All of these traits combined help to contribute to the breed’s appeal – but they are not the right fit for everyone.

As of April 2018, the Bengal cat is the third most popular cat breed in the UK – after the Ragdoll in second place, and the British shorthair in first. Whilst this indicates their huge level of popularity in the UK, they have actually fallen a notch since 2017, when they were the second most popular breed, a spot they lost this year to the Ragdoll.

In this article, we will examine the Bengal’s appeal and the reasons behind their rapid rise to popularity, and examine whether or not they’ve now peaked and are becoming less popular, and why this might be. Read on to learn more.

The Bengal cat is an undeniable eye-catcher; no other breed can boast such distinctive good looks, particularly when it comes to top quality Bengals with highly desirable coat markings. Their appearance is what first draws many people to the breed, alongside of the added interest generated by their wild cat heritage, and many people love the idea of owning a cat that is closely related to a genuine native wild cat, with the traits to match.

The idea of being able to win the trust of a cat with wild ancestry, form a bond with them and get to see their natural behaviours is something that appeals to a lot of cat lovers, and the Bengal cat is the first modern breed with a close wild ancestor to fit this criteria.

The Bengal personality is another factor; they really aren’t like any other cat breed. They have a very distinctive and piercing meow that they aren’t shy to use, and they tend to be very vocal cats as a whole. Most Bengal owners like the idea of having a conversational, expressive cat, and one that will greet them vocally and let them know their feelings about more or less everything!
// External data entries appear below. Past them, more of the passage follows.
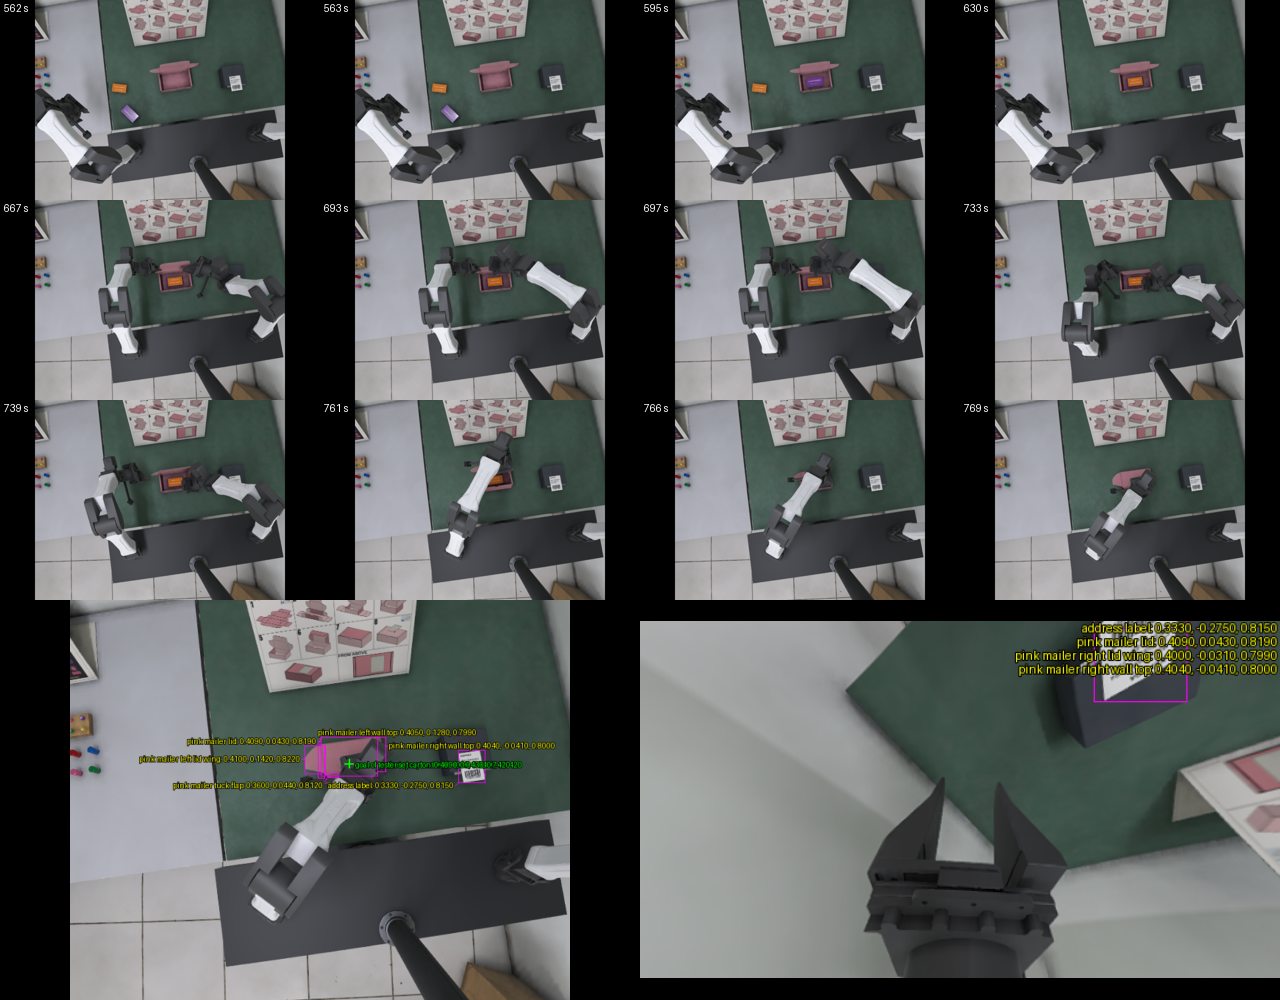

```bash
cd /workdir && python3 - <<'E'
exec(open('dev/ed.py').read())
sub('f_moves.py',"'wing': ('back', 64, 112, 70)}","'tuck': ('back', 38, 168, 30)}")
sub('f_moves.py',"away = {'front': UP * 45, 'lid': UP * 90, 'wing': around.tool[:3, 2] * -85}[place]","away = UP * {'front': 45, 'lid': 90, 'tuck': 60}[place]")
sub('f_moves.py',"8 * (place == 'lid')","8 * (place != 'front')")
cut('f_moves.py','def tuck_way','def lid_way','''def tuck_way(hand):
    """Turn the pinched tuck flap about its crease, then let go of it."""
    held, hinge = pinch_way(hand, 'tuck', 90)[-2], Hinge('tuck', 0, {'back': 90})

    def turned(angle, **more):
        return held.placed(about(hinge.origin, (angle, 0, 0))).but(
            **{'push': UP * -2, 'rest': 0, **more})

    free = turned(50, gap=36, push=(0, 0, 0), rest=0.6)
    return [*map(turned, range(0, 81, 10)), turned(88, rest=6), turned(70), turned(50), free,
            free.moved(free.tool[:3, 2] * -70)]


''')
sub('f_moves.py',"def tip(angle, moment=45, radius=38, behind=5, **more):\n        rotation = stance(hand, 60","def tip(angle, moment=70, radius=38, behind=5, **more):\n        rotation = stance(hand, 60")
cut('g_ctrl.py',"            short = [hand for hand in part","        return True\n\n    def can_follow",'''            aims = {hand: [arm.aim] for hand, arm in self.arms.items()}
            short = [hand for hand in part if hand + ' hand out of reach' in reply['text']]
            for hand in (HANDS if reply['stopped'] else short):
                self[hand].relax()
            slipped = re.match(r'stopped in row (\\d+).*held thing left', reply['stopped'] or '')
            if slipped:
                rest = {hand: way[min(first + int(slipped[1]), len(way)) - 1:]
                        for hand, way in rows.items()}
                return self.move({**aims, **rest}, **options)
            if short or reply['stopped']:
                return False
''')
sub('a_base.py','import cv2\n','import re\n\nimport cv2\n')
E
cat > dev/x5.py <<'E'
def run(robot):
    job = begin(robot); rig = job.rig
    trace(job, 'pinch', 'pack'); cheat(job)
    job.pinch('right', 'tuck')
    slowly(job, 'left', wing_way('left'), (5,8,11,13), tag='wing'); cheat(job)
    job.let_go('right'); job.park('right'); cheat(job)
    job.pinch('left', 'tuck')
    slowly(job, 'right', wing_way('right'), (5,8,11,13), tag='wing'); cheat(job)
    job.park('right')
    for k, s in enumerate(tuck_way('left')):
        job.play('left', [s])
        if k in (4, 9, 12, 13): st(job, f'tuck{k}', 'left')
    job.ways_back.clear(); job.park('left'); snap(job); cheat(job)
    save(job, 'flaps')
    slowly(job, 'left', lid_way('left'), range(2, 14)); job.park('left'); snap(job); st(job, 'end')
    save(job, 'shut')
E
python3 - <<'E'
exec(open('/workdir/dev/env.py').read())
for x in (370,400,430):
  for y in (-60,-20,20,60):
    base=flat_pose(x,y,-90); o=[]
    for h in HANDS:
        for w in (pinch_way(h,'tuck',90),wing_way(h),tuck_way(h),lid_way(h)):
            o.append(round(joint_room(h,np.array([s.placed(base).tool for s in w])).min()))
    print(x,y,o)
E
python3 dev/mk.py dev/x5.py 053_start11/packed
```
Bengals tend to be independent and highly individual, and so forming a bond with one and winning their affection is an achievement that many owners are proud of. Every single cat of the breed has its own unique personality, but when they have settled in and bonded with you, they are very expressive, loving cats that will often follow you around and want to be involved in everything you do!

The breed’s downsides

Bengal cats have a lot going for them, but they’re certainly not for everyone. They are beautiful to look at and stroke, and are very affectionate – but on their own terms, and when it suits them! They can be fairly highly strung and quite demanding, which is one breed trait that many first-time owners aren’t really prepared for, or don’t think through.

A Bengal that is bored, unhappy or insecure can soon become a real handful, potentially becoming destructive or exhibiting behavioural problems that can be hard to resolve. They also tend to be lively and active and like to go outside a lot, often roaming a long way away and staying out for long periods of time, as well as hunting prolifically – which does not always fit in well with their owners’ preferences, which sometimes involves keeping their cats indoors only.

The breed tends to be robust and healthy, but there are a range of hereditary health problems found within the breed that can affect the longevity and quality of life of affected cats, and make insurance and veterinary care rather costly.

Bengal cats are also among the most expensive of pedigree cat breeds to buy, although there is quite a high degree of variance in the price of individual cats. Good quality examples of the breed with desirable markings can command figures well in excess of £1,500-£2,000 – and they are also a desirable target for thieves as a result of this.

The Bengal cat breed is still undeniably popular in the UK, but it is entirely possible that their popularity has peaked and is now beginning a slow decline. Because the breed is a relatively new one that received a lot of attention when it first came to prominence thanks to its wild origins, demand for the breed developed quickly, and it is natural that now that the breed is becoming more established, this will level out.

Additionally, cat owners and potential buyers today are better informed about the breed’s core traits (both good and bad) and the potential challenges that come with them, whilst during the early stages of their rise to prominence, these traits were less widely understood and recognised. This means that it is easier for potential buyers to research Bengal ownership, identify the challenges of caring for the breed, and potentially make an informed decision about choosing an alternative instead.

Whether the breed’s popularity continues to decline in the future has yet to be seen – but the Bengal cat breed is now well established in the UK, with a strong following of enthusiasts.